Derivation of Chemical Potential

[Mbaboy]

Homework Statement

Derive the following:
$$\mu_i=T\left( \frac{\partial S}{\partial n_i}\right)_{U,V,n_j\not=i}$$

$$\mu_i$$ is the chemical potential of the ith component
$$G$$ is the Gibbs free energy

Homework Equations

$$dU = TdS - PdV + \sum_i \mu_i dn_i$$
$$\mu_i = \left(\frac{\partial G}{\partial n_i}\right)_{p,T,n_j\not=i}$$

The Attempt at a Solution

I've tried to work it out but really haven't gotten anywhere.

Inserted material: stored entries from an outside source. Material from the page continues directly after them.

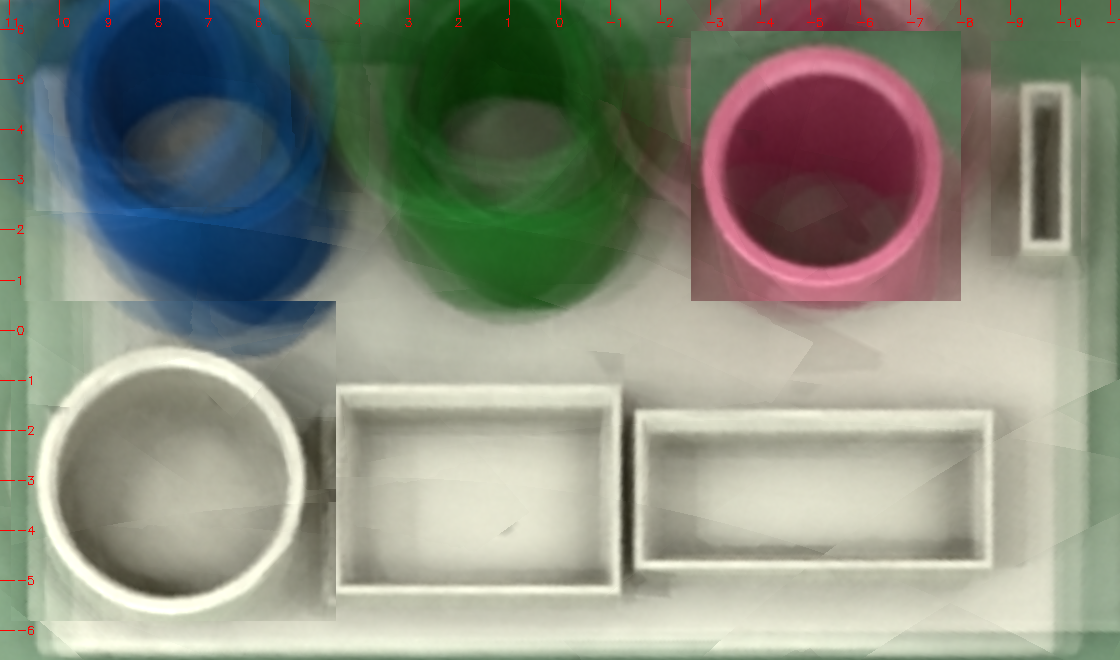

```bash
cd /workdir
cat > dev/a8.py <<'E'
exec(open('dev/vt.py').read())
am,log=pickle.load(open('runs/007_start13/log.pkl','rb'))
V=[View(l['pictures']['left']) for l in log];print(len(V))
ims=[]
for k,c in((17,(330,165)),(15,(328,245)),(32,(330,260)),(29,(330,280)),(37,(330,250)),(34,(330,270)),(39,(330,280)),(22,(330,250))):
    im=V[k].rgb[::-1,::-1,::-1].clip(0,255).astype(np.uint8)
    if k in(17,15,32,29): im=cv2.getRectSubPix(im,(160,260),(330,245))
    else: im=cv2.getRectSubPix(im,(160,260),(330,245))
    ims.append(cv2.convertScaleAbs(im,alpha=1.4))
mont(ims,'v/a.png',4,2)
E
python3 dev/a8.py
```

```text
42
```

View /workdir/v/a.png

This is an engineering course, and up until now we haven't done anything like this or even used calculus. This is only a very small part of the question, but I figure if I can get this I'll be on the right track. I have little experience with multivariable calculus, so I guess that is my main problem. I'm sure there are other equations that could be used, but this was all that was given.

Thanks!

 

[Mapes]

We're dealing with partial derivatives, which we write as

$$\left(\frac{\partial S}{\partial n_i}\right)_{x,y,\dots}$$

where x, y, etc. are the variables we're holding constant; the partial derivative doesn't mean anything unless we state these constraints.

In your equation for dU, you could differentiate with respect to $n_i$, but you need to specify what variables are being held constant (e.g., volume).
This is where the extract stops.